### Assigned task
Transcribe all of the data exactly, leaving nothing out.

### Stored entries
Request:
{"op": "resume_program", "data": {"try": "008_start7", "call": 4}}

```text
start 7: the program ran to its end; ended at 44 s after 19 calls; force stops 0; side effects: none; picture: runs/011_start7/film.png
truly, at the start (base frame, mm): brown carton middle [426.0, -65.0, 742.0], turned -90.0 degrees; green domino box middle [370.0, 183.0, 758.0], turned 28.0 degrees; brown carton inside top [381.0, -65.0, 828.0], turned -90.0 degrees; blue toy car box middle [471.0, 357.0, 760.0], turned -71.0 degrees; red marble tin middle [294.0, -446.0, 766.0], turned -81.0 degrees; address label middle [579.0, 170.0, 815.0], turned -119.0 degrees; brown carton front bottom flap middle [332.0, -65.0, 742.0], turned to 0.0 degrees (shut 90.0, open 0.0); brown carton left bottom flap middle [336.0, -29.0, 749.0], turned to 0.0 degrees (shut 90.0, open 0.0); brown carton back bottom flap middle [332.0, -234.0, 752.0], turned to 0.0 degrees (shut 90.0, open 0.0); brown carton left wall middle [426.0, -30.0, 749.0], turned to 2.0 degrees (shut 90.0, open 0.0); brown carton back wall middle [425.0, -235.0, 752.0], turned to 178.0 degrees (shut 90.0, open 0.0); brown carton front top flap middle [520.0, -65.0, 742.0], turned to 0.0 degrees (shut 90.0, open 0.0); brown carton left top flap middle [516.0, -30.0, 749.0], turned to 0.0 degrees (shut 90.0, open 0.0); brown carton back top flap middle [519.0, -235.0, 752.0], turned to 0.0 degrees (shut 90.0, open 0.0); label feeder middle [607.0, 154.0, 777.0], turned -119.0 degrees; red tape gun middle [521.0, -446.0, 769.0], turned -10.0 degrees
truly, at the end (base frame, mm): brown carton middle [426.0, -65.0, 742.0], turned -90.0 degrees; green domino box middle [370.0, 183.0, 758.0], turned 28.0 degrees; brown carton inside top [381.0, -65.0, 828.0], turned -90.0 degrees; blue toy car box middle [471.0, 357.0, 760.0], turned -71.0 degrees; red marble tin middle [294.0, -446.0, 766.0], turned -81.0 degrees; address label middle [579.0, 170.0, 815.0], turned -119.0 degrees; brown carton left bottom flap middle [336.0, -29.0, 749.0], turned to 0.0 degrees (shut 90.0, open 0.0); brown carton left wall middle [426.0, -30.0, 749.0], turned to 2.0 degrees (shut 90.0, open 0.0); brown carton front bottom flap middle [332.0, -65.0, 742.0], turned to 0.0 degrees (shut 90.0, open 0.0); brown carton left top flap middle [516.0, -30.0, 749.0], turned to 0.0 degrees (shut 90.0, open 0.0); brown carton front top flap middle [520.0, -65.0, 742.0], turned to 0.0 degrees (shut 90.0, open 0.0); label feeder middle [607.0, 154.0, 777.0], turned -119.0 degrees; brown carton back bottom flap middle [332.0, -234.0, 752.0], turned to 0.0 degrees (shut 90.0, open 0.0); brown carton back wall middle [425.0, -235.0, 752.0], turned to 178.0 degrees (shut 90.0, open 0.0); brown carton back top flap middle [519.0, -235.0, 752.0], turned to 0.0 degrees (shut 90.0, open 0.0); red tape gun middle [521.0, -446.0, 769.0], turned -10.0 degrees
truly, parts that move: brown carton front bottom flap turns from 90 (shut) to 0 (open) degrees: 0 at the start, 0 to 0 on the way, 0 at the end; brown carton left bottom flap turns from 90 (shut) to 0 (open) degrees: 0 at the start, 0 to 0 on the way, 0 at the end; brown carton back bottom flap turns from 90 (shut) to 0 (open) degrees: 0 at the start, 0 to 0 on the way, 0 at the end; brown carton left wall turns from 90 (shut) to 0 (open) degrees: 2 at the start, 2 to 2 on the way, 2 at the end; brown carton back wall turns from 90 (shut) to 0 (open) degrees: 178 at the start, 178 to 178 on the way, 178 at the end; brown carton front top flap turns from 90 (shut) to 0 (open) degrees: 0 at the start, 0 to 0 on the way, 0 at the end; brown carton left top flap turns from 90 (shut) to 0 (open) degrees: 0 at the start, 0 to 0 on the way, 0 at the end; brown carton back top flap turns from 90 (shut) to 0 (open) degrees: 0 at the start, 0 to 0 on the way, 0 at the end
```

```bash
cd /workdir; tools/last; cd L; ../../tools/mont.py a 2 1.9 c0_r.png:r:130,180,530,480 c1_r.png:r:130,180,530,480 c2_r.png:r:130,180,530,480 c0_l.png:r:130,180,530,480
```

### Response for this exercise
Request:
{"op": "resume_program", "data": {"try": "008_start7", "call": 4}}

```text
start 7: the program ran to its end; ended at 44 s after 19 calls; force stops 0; side effects: none; picture: runs/011_start7/film.png
truly, at the start (base frame, mm): brown carton middle [426.0, -65.0, 742.0], turned -90.0 degrees; green domino box middle [370.0, 183.0, 758.0], turned 28.0 degrees; brown carton inside top [381.0, -65.0, 828.0], turned -90.0 degrees; blue toy car box middle [471.0, 357.0, 760.0], turned -71.0 degrees; red marble tin middle [294.0, -446.0, 766.0], turned -81.0 degrees; address label middle [579.0, 170.0, 815.0], turned -119.0 degrees; brown carton front bottom flap middle [332.0, -65.0, 742.0], turned to 0.0 degrees (shut 90.0, open 0.0); brown carton left bottom flap middle [336.0, -29.0, 749.0], turned to 0.0 degrees (shut 90.0, open 0.0); brown carton back bottom flap middle [332.0, -234.0, 752.0], turned to 0.0 degrees (shut 90.0, open 0.0); brown carton left wall middle [426.0, -30.0, 749.0], turned to 2.0 degrees (shut 90.0, open 0.0); brown carton back wall middle [425.0, -235.0, 752.0], turned to 178.0 degrees (shut 90.0, open 0.0); brown carton front top flap middle [520.0, -65.0, 742.0], turned to 0.0 degrees (shut 90.0, open 0.0); brown carton left top flap middle [516.0, -30.0, 749.0], turned to 0.0 degrees (shut 90.0, open 0.0); brown carton back top flap middle [519.0, -235.0, 752.0], turned to 0.0 degrees (shut 90.0, open 0.0); label feeder middle [607.0, 154.0, 777.0], turned -119.0 degrees; red tape gun middle [521.0, -446.0, 769.0], turned -10.0 degrees
truly, at the end (base frame, mm): brown carton middle [426.0, -65.0, 742.0], turned -90.0 degrees; green domino box middle [370.0, 183.0, 758.0], turned 28.0 degrees; brown carton inside top [381.0, -65.0, 828.0], turned -90.0 degrees; blue toy car box middle [471.0, 357.0, 760.0], turned -71.0 degrees; red marble tin middle [294.0, -446.0, 766.0], turned -81.0 degrees; address label middle [579.0, 170.0, 815.0], turned -119.0 degrees; brown carton left bottom flap middle [336.0, -29.0, 749.0], turned to 0.0 degrees (shut 90.0, open 0.0); brown carton left wall middle [426.0, -30.0, 749.0], turned to 2.0 degrees (shut 90.0, open 0.0); brown carton front bottom flap middle [332.0, -65.0, 742.0], turned to 0.0 degrees (shut 90.0, open 0.0); brown carton left top flap middle [516.0, -30.0, 749.0], turned to 0.0 degrees (shut 90.0, open 0.0); brown carton front top flap middle [520.0, -65.0, 742.0], turned to 0.0 degrees (shut 90.0, open 0.0); label feeder middle [607.0, 154.0, 777.0], turned -119.0 degrees; brown carton back bottom flap middle [332.0, -234.0, 752.0], turned to 0.0 degrees (shut 90.0, open 0.0); brown carton back wall middle [425.0, -235.0, 752.0], turned to 178.0 degrees (shut 90.0, open 0.0); brown carton back top flap middle [519.0, -235.0, 752.0], turned to 0.0 degrees (shut 90.0, open 0.0); red tape gun middle [521.0, -446.0, 769.0], turned -10.0 degrees
truly, parts that move: brown carton front bottom flap turns from 90 (shut) to 0 (open) degrees: 0 at the start, 0 to 0 on the way, 0 at the end; brown carton left bottom flap turns from 90 (shut) to 0 (open) degrees: 0 at the start, 0 to 0 on the way, 0 at the end; brown carton back bottom flap turns from 90 (shut) to 0 (open) degrees: 0 at the start, 0 to 0 on the way, 0 at the end; brown carton left wall turns from 90 (shut) to 0 (open) degrees: 2 at the start, 2 to 2 on the way, 2 at the end; brown carton back wall turns from 90 (shut) to 0 (open) degrees: 178 at the start, 178 to 178 on the way, 178 at the end; brown carton front top flap turns from 90 (shut) to 0 (open) degrees: 0 at the start, 0 to 0 on the way, 0 at the end; brown carton left top flap turns from 90 (shut) to 0 (open) degrees: 0 at the start, 0 to 0 on the way, 0 at the end; brown carton back top flap turns from 90 (shut) to 0 (open) degrees: 0 at the start, 0 to 0 on the way, 0 at the end
```

```bash
cd /workdir; tools/last; cd L; ../../tools/mont.py a 2 1.9 c0_r.png:r:130,180,530,480 c1_r.png:r:130,180,530,480 c2_r.png:r:130,180,530,480 c0_l.png:r:130,180,530,480
```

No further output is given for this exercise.